GPT-5.6 Sol is useful for ad teams only if it is wired into a safe operating loop. A stronger reasoning model does not automatically make a safer ad agent. The application around it still owns credentials, connector scopes, approval gates, logging, and rollback.
For the broader strategy, start with GPT-5.6 Sol for AI marketers. This page is the implementation spoke: how to set up the first Meta and Google Ads workflow without letting a preview model touch live spend.
The target workflow
Start with a read-only diagnosis:
Review the last 14 days of Meta and Google Ads performance for this brand. Identify the top three risks, cite the metrics behind each finding, separate creative problems from budget problems, and propose next actions. Do not modify campaigns.That task is intentionally bounded. It asks the model to reason, not operate. The first production test should produce an evidence-backed recommendation, not an API mutation.
Step 1: Separate data access from write access
Give the model read access first. Meta Ads, Google Ads, GA4, Shopify, Search Console, and internal creative metadata should be available as structured context through Soku or connector tools. Write actions should sit behind a separate approval layer.
The distinction matters:
| Capability | First 30 days | Later |
|---|---|---|
| Read performance | Allowed | Allowed |
| Summarize account risks | Allowed | Allowed |
| Draft changes | Allowed | Allowed |
| Change budgets | Blocked | Approval required |
| Launch campaigns | Blocked | Approval required |
| Pause ads | Blocked | Approval required |
| Edit targeting | Blocked | Approval required |
This is the same operating posture we recommend for Meta Ads AI Connectors and Google Ads MCP setup: read first, write later, approve always.
Step 2: Define the context package
Do not paste a dashboard screenshot into GPT-5.6 and ask for strategy. Build a context package:
| Input | Why it matters |
|---|---|
| Campaign structure | The model needs to know which campaigns serve which jobs |
| Spend, CPA, ROAS, CTR, CVR | Core performance signals |
| Creative metadata | Hooks, formats, concepts, upload dates, fatigue windows |
| Landing-page URLs | Conversion problems often live off-platform |
| GA4 and Shopify revenue | Platform-reported ROAS is not enough |
| Guardrails | Target CPA, minimum ROAS, max daily spend, forbidden actions |
| Change history | The model needs to know what changed before the metric moved |
The original element here is the context package, not the prompt. Most failed ad-agent demos fail because the prompt is asked to compensate for missing account context.
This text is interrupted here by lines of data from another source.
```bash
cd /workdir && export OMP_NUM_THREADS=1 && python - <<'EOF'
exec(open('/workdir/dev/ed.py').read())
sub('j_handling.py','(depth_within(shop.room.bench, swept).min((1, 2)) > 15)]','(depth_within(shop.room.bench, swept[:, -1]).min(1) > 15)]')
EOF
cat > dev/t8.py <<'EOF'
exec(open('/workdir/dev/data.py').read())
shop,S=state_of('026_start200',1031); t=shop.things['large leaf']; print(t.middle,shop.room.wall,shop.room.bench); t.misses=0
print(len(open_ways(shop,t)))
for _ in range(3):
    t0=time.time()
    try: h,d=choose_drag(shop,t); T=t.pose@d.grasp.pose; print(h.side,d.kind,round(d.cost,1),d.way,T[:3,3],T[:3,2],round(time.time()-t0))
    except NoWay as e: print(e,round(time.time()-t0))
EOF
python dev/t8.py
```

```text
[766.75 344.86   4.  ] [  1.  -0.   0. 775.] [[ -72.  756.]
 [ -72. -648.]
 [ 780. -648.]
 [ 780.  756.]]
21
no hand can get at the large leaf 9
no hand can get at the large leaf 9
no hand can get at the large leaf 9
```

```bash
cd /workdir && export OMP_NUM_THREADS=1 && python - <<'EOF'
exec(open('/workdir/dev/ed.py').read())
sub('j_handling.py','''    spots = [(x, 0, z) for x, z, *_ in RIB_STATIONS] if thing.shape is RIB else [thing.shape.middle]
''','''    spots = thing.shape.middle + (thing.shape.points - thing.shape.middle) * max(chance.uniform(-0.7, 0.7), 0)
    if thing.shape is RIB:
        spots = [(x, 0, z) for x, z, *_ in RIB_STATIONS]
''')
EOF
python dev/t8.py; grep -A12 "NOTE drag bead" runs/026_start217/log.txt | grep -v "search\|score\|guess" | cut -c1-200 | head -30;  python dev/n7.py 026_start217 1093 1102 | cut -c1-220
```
Step 3: Use a two-pass prompt
Run diagnosis and action planning separately.
First pass:
Given the attached account data, identify the strongest three explanations for the performance change. For each, cite the evidence, confidence level, and missing data. Do not propose actions yet.Second pass:
Now propose actions for the confirmed causes only. Separate no-risk monitoring, low-risk creative work, and approval-required account changes. For every account change, include the exact object, expected impact, risk, and rollback.This prevents the model from jumping straight from "CPA rose" to "cut budget." In paid media, premature action is often more expensive than slow analysis.
Step 4: Log every recommendation
A production setup should log:
- input data window
- connector sources used
- model name and routing decision
- recommendations
- evidence citations
- confidence
- human approval or rejection
- action taken
- outcome after the next measurement window
Without this log, the team cannot learn whether GPT-5.6 improved decisions. With the log, the model becomes part of a measurable operating system.
Step 5: Keep the first deployment boring
The first month should not include autonomous edits. A safe rollout looks like this:
| Week | Workflow | Allowed action |
|---|---|---|
| 1 | Daily cross-channel summary | Read only |
| 2 | Creative fatigue diagnosis | Read only |
| 3 | Budget scenario planning | Draft only |
| 4 | Human-approved change briefs | Approval required |
Only after the recommendations are consistently useful should the team add low-risk writes, and even then the write should be explicit and reversible.
How Soku fits
Soku already has the pieces this setup requires: ad-platform connectors, analytics context, creative workflows, campaign memory, and approval surfaces. GPT-5.6 Sol can sit in the reasoning layer, but the rest of the system decides what evidence it sees and what actions it is allowed to take.
The practical win is not that GPT-5.6 can "run ads." The win is that it can produce a better campaign plan from connected evidence, and Soku can turn that plan into reviewed, measurable work.
FAQ
Do I need Meta and Google write permissions to test GPT-5.6?
No. Start with read-only account data and draft recommendations.
Should GPT-5.6 make budget edits directly?
Not in the first deployment. Budget, bid, activation, targeting, and deletion should require human approval.
What should I test first?
Creative fatigue diagnosis is the best first test because it requires cross-channel reasoning but does not require an immediate spend change.